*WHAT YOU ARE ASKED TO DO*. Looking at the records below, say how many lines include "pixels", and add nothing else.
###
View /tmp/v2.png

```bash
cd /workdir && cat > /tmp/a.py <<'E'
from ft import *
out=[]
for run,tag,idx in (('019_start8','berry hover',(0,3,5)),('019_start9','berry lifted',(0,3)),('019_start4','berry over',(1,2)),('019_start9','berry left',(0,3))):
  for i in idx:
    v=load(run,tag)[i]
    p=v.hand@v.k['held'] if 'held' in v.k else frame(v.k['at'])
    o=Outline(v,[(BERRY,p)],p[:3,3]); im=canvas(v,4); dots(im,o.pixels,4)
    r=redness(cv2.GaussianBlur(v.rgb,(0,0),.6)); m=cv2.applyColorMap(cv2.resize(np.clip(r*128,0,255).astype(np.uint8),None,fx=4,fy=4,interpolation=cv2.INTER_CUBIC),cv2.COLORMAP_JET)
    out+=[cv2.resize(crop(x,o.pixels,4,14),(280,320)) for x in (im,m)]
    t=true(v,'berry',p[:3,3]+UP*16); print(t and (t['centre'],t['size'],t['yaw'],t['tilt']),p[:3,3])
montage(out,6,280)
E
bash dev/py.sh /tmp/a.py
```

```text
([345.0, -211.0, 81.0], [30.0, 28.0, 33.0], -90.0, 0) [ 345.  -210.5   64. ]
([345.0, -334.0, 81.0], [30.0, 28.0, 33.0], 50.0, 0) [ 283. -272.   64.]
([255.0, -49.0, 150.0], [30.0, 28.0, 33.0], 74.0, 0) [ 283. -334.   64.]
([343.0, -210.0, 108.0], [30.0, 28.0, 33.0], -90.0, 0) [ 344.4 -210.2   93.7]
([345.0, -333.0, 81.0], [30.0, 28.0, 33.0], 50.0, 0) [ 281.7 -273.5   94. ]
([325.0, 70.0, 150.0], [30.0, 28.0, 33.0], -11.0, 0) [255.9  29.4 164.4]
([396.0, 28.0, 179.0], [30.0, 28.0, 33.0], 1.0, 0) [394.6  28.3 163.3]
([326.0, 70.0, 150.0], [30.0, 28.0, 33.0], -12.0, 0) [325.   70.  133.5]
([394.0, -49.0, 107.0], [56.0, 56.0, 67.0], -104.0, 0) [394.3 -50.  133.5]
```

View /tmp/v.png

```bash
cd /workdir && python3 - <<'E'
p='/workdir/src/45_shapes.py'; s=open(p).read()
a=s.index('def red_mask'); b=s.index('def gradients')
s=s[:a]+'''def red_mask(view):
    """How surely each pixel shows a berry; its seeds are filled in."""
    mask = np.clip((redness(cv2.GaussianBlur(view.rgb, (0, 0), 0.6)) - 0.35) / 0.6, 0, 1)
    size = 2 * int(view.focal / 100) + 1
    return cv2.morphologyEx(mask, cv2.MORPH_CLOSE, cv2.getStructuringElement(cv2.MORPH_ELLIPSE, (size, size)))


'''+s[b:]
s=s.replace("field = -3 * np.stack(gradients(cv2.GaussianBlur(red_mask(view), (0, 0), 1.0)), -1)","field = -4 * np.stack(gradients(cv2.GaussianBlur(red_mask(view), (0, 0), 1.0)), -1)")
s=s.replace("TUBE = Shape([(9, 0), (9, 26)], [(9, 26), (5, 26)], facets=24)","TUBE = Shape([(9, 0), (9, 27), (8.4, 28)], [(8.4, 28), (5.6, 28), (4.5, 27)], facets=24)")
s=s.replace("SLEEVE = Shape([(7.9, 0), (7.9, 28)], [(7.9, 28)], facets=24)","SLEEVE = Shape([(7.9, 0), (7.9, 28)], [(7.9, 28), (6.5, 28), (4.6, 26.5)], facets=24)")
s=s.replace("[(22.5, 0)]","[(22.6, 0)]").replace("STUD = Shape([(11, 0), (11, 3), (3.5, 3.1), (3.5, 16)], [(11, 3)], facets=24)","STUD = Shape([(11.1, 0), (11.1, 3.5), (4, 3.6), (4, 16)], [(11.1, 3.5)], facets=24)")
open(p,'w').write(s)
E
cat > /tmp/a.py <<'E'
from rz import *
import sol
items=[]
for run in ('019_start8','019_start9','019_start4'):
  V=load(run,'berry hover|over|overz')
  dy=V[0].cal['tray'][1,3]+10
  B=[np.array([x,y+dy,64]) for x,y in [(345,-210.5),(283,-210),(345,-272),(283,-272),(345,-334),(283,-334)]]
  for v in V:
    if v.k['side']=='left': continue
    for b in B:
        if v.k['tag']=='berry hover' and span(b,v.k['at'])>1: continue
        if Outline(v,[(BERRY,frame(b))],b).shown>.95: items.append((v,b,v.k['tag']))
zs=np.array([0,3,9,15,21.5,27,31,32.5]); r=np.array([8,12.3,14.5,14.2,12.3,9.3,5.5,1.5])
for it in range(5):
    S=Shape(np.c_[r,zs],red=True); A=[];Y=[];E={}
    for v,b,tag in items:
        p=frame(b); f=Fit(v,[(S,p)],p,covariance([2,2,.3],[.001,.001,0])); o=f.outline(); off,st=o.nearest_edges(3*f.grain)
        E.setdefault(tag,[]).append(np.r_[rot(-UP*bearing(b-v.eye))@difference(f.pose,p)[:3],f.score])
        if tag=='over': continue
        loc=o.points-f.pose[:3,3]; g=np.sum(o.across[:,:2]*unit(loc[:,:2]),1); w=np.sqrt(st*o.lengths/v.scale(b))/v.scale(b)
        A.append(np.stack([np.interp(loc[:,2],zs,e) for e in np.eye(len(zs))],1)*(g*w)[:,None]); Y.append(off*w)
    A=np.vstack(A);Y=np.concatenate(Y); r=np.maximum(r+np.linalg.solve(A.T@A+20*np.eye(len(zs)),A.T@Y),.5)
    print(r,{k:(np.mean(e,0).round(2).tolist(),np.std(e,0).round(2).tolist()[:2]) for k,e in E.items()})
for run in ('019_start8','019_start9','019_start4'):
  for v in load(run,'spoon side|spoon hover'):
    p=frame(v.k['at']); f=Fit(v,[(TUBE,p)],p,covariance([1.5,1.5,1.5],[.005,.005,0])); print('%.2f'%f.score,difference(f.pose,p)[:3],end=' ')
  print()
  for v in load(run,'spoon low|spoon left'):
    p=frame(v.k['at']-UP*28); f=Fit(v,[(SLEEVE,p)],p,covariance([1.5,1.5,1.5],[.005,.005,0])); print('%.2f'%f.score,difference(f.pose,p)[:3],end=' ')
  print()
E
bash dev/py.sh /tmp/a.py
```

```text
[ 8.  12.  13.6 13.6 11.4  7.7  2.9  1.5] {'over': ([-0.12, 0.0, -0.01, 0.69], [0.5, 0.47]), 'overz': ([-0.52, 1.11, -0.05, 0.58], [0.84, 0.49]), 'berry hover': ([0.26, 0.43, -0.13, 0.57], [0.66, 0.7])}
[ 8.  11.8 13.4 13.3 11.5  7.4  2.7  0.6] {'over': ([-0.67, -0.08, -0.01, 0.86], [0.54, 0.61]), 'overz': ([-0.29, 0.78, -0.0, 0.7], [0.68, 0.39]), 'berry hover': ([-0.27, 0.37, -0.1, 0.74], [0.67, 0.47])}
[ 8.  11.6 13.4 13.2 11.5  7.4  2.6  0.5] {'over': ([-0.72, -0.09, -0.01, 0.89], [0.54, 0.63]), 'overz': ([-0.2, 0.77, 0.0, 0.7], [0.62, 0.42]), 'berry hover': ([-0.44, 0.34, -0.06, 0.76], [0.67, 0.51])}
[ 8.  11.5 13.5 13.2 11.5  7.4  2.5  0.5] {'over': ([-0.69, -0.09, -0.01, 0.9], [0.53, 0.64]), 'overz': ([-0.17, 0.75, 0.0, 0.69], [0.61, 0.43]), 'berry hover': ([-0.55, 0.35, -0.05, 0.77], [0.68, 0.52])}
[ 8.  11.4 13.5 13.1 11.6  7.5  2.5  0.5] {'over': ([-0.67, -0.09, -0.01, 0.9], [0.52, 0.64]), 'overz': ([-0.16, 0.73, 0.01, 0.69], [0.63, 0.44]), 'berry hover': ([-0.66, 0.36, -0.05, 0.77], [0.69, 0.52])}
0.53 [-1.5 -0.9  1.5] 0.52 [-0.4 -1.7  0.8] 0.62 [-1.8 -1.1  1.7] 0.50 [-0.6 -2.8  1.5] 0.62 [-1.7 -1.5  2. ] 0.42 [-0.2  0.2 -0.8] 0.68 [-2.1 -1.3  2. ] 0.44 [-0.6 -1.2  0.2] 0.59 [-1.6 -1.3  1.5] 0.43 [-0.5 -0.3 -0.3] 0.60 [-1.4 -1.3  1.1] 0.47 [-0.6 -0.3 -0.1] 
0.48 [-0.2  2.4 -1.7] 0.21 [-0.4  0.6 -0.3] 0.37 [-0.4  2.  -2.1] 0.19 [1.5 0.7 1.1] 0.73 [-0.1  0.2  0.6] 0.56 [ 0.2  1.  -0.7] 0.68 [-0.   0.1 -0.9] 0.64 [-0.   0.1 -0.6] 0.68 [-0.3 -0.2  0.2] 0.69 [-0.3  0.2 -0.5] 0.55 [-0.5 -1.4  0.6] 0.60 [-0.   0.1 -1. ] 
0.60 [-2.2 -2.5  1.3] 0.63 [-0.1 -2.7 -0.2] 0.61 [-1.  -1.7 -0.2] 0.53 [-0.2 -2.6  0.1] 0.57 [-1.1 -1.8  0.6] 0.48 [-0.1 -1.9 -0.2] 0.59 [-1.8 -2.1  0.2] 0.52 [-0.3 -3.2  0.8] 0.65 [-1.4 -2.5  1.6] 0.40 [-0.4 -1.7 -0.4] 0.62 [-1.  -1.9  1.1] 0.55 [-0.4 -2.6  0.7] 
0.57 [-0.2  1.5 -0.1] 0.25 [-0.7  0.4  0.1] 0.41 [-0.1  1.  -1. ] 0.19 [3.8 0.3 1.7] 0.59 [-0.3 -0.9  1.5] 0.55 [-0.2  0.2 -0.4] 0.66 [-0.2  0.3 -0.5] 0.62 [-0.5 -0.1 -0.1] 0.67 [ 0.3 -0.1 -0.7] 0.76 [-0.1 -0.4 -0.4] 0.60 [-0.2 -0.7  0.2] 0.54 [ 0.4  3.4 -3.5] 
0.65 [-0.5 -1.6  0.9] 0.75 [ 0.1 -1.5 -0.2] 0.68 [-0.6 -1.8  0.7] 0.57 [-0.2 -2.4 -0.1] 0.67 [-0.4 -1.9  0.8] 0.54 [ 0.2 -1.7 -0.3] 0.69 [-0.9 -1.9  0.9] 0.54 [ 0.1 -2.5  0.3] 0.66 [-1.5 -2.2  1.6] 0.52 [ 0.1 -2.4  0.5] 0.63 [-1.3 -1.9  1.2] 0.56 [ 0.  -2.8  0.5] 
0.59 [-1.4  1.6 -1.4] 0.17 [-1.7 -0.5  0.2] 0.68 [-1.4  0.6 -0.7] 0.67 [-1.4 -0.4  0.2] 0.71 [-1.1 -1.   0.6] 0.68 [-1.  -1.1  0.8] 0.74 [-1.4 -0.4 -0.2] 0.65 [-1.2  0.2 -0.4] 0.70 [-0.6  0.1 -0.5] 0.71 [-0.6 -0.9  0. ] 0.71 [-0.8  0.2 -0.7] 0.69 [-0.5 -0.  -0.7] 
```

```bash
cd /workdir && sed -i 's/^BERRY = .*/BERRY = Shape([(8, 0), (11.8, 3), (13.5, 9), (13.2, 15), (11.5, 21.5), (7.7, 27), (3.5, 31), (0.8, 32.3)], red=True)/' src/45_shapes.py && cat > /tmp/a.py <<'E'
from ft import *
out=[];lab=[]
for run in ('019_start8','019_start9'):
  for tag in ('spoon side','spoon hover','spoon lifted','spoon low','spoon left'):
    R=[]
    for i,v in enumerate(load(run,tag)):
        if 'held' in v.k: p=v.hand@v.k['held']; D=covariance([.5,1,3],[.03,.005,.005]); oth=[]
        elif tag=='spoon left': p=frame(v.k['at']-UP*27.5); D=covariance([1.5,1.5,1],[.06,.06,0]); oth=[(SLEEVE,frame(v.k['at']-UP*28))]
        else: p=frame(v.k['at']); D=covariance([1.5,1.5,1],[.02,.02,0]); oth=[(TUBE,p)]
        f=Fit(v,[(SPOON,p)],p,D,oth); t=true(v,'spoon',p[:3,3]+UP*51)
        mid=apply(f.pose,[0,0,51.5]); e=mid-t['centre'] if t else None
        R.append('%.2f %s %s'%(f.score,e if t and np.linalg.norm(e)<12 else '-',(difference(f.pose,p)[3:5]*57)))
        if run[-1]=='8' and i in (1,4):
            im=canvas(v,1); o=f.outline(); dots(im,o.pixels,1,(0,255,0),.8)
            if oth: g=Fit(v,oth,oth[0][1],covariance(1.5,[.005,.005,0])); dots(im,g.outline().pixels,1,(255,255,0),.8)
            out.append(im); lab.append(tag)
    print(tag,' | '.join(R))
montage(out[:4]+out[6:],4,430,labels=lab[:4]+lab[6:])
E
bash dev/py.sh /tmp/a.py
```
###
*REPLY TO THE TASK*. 4